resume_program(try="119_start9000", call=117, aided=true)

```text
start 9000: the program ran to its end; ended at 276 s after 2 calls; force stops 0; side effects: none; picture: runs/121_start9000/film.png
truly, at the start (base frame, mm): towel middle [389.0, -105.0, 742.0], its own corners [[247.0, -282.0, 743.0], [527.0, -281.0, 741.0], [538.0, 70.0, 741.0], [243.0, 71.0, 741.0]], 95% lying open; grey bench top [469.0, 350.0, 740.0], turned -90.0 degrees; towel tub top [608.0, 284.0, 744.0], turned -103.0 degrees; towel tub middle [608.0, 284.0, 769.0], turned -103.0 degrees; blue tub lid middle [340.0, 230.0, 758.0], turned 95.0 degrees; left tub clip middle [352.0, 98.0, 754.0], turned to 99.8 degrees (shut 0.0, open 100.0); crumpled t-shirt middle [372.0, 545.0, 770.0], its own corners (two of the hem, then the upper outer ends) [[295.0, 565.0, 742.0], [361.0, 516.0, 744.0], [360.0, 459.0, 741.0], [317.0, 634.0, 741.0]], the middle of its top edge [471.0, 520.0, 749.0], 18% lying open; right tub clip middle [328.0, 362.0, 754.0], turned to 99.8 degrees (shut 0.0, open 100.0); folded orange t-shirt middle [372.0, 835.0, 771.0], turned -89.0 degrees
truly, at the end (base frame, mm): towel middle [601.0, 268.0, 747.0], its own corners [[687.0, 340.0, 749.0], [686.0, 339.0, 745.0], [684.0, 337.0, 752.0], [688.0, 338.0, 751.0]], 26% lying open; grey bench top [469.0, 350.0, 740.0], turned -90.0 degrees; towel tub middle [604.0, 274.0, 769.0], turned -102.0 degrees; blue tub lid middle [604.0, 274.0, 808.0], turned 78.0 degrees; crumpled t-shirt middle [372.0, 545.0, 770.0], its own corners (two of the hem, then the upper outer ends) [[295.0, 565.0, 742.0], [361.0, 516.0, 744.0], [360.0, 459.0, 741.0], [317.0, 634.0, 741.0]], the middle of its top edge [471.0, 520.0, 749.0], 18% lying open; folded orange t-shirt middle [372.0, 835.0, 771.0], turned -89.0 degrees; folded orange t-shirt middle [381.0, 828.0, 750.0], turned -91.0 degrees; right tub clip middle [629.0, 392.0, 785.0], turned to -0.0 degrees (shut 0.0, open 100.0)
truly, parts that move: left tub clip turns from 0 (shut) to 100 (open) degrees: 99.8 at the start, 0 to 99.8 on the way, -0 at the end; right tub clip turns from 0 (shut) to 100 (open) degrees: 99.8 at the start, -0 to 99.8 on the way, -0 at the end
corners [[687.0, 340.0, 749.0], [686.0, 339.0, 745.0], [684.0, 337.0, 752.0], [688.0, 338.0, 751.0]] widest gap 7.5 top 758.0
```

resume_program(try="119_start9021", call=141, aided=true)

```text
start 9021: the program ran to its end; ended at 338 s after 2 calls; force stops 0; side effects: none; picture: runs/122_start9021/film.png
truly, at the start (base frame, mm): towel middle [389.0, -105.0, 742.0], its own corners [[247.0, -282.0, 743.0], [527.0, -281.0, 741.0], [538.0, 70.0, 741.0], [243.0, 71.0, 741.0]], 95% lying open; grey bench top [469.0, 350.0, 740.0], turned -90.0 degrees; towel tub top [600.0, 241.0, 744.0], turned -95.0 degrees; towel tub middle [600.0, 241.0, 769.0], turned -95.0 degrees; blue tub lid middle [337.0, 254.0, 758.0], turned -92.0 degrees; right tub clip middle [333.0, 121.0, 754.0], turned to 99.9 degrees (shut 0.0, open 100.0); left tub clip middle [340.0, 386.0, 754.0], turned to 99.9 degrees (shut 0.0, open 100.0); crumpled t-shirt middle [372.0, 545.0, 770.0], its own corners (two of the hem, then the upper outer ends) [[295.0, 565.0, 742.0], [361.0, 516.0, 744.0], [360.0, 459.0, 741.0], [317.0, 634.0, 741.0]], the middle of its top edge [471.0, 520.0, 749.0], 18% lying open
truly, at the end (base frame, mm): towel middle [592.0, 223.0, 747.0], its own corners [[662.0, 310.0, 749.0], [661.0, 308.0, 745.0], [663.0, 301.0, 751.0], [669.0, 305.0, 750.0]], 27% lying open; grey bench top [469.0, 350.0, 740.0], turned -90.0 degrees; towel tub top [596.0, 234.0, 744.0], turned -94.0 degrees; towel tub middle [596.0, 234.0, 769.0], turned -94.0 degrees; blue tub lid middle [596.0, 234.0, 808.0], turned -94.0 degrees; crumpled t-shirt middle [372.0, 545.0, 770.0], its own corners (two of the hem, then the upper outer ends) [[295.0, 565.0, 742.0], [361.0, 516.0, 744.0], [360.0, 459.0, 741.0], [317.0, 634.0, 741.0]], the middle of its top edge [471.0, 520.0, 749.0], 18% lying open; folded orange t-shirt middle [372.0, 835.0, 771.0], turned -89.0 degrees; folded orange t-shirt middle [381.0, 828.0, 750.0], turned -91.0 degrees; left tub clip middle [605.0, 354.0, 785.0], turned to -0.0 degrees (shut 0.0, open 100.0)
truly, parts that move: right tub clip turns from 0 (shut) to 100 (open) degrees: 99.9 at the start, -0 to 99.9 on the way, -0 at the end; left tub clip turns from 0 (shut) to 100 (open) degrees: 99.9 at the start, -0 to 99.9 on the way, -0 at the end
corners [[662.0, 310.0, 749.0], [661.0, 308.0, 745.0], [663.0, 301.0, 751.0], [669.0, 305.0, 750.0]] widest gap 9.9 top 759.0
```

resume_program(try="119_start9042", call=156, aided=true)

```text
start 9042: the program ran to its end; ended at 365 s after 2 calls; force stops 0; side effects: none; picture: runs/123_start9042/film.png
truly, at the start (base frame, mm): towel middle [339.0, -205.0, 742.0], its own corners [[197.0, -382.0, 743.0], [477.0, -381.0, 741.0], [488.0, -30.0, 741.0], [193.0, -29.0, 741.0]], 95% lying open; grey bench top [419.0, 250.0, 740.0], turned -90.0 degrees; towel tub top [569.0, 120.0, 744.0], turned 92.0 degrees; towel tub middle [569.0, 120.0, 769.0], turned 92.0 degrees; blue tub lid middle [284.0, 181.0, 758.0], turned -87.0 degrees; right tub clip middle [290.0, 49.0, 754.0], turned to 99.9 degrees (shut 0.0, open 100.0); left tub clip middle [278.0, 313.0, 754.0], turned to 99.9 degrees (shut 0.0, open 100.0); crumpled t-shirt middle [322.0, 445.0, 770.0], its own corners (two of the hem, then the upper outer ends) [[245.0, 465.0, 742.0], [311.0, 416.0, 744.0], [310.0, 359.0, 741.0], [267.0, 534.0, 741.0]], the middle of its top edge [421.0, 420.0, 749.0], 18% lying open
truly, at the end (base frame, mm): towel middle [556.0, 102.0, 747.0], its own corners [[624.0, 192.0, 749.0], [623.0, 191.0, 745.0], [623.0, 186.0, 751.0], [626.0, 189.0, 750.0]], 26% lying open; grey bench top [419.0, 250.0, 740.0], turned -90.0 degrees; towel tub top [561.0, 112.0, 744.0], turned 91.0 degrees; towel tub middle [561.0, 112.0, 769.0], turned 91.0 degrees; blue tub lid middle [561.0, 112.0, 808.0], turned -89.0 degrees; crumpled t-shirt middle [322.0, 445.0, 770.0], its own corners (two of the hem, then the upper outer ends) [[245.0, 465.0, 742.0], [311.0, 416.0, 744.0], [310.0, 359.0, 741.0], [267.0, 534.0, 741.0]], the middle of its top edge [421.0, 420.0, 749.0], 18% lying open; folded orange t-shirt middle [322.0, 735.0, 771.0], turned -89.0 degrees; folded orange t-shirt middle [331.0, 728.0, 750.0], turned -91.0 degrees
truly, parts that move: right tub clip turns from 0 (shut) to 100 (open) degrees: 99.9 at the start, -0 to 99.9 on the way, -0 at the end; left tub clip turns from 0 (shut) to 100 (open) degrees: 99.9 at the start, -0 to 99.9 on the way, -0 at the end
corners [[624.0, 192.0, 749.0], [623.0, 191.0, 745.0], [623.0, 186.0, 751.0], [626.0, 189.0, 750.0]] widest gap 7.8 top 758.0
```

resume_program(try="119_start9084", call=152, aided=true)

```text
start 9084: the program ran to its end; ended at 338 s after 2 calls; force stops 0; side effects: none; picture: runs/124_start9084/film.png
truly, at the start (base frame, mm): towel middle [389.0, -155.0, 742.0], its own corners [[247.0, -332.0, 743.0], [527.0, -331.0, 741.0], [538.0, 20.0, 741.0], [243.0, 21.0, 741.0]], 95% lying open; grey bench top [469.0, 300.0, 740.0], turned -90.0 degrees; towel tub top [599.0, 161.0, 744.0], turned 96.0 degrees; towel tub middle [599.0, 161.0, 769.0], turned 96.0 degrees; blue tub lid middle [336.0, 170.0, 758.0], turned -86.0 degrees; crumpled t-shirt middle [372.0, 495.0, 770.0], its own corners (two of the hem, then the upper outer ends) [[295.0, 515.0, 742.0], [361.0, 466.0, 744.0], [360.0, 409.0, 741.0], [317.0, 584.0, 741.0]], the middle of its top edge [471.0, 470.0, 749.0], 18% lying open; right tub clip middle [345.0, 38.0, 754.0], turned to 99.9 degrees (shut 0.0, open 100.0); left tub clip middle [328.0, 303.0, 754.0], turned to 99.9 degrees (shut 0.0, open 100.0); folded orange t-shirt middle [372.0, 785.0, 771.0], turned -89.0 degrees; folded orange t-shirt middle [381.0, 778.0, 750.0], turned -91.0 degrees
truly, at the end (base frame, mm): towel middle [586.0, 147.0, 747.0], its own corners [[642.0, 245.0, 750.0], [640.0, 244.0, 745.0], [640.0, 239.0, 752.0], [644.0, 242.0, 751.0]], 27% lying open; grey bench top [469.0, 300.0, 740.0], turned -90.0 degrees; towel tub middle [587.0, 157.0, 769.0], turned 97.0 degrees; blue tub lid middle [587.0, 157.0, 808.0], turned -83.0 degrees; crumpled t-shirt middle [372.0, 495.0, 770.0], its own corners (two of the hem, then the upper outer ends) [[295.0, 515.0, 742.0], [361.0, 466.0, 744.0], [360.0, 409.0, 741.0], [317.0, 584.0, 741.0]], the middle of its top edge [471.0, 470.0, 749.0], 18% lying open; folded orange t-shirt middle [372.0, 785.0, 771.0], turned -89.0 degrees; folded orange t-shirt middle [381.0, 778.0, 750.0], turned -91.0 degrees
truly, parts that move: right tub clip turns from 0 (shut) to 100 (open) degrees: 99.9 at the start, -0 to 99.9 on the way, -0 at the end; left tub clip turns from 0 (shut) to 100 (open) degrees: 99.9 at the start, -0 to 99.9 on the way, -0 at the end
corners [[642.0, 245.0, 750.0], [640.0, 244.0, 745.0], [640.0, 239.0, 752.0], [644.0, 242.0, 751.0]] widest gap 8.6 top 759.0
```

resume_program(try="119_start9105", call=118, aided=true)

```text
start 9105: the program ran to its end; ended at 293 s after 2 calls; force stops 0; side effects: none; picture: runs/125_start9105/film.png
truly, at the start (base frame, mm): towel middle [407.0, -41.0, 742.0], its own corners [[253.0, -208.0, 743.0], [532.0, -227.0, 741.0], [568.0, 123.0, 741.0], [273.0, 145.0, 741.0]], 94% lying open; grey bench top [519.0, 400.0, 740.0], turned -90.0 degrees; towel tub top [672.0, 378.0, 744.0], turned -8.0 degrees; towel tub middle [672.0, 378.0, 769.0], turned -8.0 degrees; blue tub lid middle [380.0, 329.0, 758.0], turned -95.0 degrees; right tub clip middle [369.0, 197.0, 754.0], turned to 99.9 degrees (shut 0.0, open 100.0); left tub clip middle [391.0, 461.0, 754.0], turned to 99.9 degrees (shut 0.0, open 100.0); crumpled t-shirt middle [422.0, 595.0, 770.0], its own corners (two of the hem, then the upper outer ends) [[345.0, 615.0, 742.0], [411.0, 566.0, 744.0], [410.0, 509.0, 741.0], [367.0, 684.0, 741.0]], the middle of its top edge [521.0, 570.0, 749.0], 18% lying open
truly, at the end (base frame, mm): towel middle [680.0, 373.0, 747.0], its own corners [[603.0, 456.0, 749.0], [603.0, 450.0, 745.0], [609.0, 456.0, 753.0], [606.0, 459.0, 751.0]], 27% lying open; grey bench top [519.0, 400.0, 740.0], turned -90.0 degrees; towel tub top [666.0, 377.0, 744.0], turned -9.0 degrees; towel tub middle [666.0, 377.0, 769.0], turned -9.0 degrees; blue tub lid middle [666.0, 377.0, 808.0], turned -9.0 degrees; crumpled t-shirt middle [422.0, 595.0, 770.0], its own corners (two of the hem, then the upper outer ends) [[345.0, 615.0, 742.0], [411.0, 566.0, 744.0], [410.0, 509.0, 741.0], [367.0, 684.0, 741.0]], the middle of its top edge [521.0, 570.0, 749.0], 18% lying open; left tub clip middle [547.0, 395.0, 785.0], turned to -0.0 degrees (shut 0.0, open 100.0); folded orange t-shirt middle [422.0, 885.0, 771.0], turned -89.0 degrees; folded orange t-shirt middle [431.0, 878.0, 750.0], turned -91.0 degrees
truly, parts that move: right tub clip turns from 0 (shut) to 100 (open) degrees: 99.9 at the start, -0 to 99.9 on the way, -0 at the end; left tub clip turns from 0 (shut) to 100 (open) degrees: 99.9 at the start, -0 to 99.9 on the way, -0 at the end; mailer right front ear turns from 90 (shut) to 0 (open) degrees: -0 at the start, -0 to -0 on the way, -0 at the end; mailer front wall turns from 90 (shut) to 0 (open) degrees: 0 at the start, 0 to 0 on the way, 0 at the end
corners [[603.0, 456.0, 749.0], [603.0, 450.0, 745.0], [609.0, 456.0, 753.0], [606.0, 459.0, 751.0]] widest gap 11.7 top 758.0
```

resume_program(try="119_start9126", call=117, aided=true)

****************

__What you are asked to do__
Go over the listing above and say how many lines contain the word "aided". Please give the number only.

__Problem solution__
6